Erythroferrone may function as negative regulator of bone remodeling in beta-thalassemia
ORLANDO — Erythroferrone appeared to function as a negative regulator of osteoblast and osteoclast activity, and its loss can result in decreased bone mineral density in beta-thalassemia, according to results of a study presented during the plenary session of ASH Annual Meeting and Exposition.
The findings may provide new insights into the interaction between regulation of iron metabolism and bone homeostasis in diseases of dysregulated erythropoiesis, researchers wrote.
Erythropoiesis usually occurs in bone marrow within the femur and pelvis, and erythropoiesis and bone metabolism are vulnerable to changes in iron homeostasis. Because of this, hematopoietic and osteoid systems rely upon iron metabolism coordination during stress or ineffective erythropoiesis.
Studies looking at the communication between iron metabolism and erythropoiesis showed that erythroferrone (ERFE), a bone marrow-secreted protein, is a negative regulator of hepcidin. Hepcidin is the central negative regulator of iron absorption and recycling. Suppressing it allows for more iron availability during stress erythropoiesis.
Diseases that cause ineffective erythropoiesis, such as beta-thalassemia, with chronic erythroid expansion, are associated with decreased bone mineral density. Patients and mouse models present increased levels of ERFE, which functions by sequestering bone morphogenic protein (BMP), specifically BMPs 2/5/6 and 7. Also, BMPs have a crucial role in bone formation and osteoblast differentiation.
“The mechanism of activation of ERFE, BMP sequestration, occurs in the bone remodeling process. So, basically, that is how we started this project,” Melanie Castro-Mollo, MD, graduate student at Icahn School of Medicine at Mount Sinai, told Healio. “We wanted to test the mechanism of ERFE related to bone metabolism.”
Results showed that among thalassemic mice, those with ERFE loss had decreased bone mineral density (P < .05), as well as a decreased ratio of bone volume to total volume.
Osteoclast activity also was increased in mice with ERFE loss and thalassemic mice with ERFE loss compared with wild-type and thalassemic mice.
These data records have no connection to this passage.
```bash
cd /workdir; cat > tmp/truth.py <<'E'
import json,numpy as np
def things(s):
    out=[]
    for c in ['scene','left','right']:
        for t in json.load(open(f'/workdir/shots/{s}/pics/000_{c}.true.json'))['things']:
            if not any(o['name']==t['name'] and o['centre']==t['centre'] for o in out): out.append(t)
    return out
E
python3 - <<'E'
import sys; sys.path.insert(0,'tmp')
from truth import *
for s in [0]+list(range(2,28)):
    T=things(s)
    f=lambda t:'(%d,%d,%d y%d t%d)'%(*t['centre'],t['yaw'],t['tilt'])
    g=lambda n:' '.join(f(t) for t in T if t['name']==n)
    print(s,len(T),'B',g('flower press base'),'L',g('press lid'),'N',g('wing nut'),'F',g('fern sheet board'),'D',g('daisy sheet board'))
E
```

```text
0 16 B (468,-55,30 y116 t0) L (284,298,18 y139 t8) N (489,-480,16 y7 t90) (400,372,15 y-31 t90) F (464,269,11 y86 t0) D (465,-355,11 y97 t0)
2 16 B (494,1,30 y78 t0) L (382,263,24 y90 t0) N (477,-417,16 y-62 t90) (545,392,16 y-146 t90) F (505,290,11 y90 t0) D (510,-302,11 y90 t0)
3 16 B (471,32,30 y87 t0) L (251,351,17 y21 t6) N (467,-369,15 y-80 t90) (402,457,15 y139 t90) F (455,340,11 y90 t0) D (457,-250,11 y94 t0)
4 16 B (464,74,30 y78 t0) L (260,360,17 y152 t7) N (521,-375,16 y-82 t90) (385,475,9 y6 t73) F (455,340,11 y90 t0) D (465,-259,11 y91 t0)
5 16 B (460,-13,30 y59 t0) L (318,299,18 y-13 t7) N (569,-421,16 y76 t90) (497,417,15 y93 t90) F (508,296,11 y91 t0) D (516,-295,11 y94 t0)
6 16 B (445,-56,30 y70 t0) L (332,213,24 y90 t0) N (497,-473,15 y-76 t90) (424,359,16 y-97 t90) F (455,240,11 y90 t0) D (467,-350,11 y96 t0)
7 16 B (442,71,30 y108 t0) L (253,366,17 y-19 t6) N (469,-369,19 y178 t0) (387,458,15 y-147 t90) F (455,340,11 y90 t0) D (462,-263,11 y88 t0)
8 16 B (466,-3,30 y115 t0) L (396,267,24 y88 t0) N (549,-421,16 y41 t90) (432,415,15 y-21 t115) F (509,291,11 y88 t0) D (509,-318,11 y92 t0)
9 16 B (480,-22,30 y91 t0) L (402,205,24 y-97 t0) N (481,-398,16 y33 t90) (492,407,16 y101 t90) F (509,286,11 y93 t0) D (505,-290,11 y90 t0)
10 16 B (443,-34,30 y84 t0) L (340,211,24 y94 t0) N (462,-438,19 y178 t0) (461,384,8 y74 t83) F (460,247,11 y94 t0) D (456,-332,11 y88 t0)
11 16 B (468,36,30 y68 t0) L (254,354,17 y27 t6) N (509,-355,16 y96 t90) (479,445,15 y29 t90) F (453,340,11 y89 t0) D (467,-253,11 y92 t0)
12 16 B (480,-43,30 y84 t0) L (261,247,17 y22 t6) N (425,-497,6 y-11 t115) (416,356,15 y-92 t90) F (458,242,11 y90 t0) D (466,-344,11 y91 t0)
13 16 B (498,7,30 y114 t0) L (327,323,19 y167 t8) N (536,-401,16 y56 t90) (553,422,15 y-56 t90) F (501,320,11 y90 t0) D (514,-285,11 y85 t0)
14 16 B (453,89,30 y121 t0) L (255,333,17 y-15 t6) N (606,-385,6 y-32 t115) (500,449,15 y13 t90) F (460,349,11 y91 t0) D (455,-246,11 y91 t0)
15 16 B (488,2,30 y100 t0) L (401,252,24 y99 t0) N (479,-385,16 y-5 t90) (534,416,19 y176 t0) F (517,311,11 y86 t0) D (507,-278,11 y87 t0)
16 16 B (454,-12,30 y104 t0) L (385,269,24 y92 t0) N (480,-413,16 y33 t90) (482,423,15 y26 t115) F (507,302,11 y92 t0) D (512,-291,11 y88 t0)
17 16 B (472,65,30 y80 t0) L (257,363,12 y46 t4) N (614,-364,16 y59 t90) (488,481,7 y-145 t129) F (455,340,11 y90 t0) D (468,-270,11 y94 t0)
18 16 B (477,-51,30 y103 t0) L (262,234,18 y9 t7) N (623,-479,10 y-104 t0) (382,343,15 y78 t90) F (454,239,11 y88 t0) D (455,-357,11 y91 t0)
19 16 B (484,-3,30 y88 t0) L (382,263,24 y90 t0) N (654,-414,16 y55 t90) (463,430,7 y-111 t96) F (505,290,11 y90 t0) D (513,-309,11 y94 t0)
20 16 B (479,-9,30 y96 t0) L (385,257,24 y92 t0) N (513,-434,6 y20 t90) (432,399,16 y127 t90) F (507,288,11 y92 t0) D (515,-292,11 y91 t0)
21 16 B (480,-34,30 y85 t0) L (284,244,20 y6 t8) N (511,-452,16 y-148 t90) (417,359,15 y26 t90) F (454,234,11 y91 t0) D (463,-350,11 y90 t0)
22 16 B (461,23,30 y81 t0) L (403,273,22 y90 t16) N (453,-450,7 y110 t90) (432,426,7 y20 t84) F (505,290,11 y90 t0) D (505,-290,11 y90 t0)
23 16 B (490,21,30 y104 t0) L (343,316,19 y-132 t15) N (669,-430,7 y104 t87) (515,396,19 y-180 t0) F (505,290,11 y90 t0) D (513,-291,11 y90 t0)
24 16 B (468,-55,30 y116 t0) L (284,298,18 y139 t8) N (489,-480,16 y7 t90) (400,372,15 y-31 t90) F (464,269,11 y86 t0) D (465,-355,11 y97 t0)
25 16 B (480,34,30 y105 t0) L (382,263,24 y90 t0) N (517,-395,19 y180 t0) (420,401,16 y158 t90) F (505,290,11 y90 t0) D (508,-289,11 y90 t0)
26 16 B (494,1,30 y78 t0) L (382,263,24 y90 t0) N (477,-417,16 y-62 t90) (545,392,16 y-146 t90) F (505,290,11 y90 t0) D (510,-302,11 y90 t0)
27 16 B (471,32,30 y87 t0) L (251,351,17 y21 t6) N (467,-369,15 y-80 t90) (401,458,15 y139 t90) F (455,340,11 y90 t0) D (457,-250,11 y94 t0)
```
Additionally, researchers observed that ERFE is secreted by osteoblasts and osteoclasts and the secreted ERFE was functional, leading to suppression of hepcidin tested in hepatocytes.
ERFE loss in osteoblast led to an upregulation of sclerostin, which is a Wnt inhibitor resulting in decreased bone formation, Castro-Mollo said.
“We were surprised at these results. We thought for sure there was something else going on to get these results,” Castro-Mollo told Healio. “We are still going to be working with mice for some time because we still need to answer many questions, including the relationship with TfR2, the effect of ERFE in osteoclasts, and the effect of whether iron in bone marrow changes with ERFE. There are many diseases that involve bone changes, including myelodysplastic syndrome, so we should get the whole idea behind what’s going on.” – by John DeRosier
Castro-Mollo M, et al. Abstract 2. Presented at: ASH Annual Meeting and Exposition; Dec. 7-10, 2019; Orlando.
Disclosures: Castro-Mollo reports no relevant financial disclosures. Please see the abstract for all other authors’ relevant financial disclosures.